Her father hesitated. “Two more families have gone,” he said at last.
Halverton leaned forward, alert. “Which families?”
Her father paused. He looked at Aoife, who nodded minutely. “The Tanguys and the Lowens. They sailed for the New World last week.”
Aoife caught her breath. Good. Let them be far beyond his reach.
Halverton’s lip curled. “Fools,” he said. “Half of them die before the voyage ends. They pack those ships tighter than grain sacks. What parent risks their children like that?”
Parents who want them to live.
Her father nodded smoothly. “Quite right, my lord.”
Halverton reclined again, satisfied. “And what of Aoife’s friends?” he asked, pronouncing her name correctly for once.
“Cormac’s doing better,” her father said, then caught himself. “Oh, but of course, you wouldn’t know. He had an accident at the tannery. Hurt his shoulder. Riona says he can take the sling off in the next few days.”
Aoife’s stomach lurched. Would Halverton connect the dots? Of course he wouldn’t. In his mind, he’d shot a bear, not a man.
“Who is Cormac?” he asked, turning his head to her father, his hand tightening around her thigh.
“No one,” Aoife said quickly. She laid her hand over his, and he released his grip.
“Her best friend,” Eoin said at the same time.
Halverton’s eyes flicked between them. “So, which is it? No one, or your best friend?”
Aoife forced a smile. “No one. He was a friend. A good one. But I haven’t thought of him since I came here.”
“That’s not true,” Maire said indignantly. “You said you’d always be friends. That’s why you still wear his bracelet.”
Aoife froze. She tried to pull down her sleeve, but Halverton’s hand shot out and caught her wrist.

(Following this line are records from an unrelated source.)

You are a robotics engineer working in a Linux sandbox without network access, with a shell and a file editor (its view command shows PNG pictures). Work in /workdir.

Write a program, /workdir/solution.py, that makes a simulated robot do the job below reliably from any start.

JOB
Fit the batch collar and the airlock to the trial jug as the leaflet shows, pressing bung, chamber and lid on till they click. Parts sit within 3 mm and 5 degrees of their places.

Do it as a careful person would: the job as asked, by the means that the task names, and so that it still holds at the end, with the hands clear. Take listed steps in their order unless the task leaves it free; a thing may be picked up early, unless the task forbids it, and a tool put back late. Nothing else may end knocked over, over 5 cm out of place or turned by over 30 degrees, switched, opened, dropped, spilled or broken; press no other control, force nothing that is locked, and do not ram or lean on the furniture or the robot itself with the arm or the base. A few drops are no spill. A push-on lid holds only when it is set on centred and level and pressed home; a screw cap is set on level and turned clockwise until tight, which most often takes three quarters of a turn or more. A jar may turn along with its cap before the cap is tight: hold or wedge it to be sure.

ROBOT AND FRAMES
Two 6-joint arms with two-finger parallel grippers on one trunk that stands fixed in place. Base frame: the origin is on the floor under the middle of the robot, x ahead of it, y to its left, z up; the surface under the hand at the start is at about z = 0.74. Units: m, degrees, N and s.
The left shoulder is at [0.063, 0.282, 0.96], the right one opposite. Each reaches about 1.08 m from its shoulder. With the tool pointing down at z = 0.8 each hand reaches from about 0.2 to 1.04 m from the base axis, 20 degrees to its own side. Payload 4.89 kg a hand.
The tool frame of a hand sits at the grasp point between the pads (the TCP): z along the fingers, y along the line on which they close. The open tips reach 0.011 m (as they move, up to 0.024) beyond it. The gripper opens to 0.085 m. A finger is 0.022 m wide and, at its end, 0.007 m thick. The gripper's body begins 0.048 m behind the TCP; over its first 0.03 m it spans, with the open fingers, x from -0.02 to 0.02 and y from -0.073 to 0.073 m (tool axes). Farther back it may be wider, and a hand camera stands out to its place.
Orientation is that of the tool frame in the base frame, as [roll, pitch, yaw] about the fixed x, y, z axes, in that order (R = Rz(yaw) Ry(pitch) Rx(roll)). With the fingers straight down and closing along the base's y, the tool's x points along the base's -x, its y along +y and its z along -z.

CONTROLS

He pushed her sleeve back, revealing the braided leather against her skin.
“This was a gift from him?”
“You’re hurting me,” she said.
He released her at once. “Take it off.”
With clumsy fingers, she fumbled to untie the knot. Aoife handed it to him, and Halverton crossed the room in silence. He stopped in front of the fireplace. The fire was out; the grate was cold. Without a word, he turned and walked out.
Maire frowned. “What’s he doing?”
Her father hushed her.
“But why did he take Aoife’s bracelet?”
“Because he’s jealous,” Eoin said matter-of-factly. “Like you are when Nessa plays with Vivi.”
Maire nodded gravely. “Because Vivi’s my best friend.”
“Exactly.”
“Oh,” Maire said. “Then he must like you very much.”
Aoife managed a smile. “That’s all right for children,” she said. “But not for adults. People aren’t possessions, Maire. No one gets to decide who you’re allowed to care about.”
Her father looked at her with quiet pride. Eoin and Maire seemed puzzled but nodded anyway.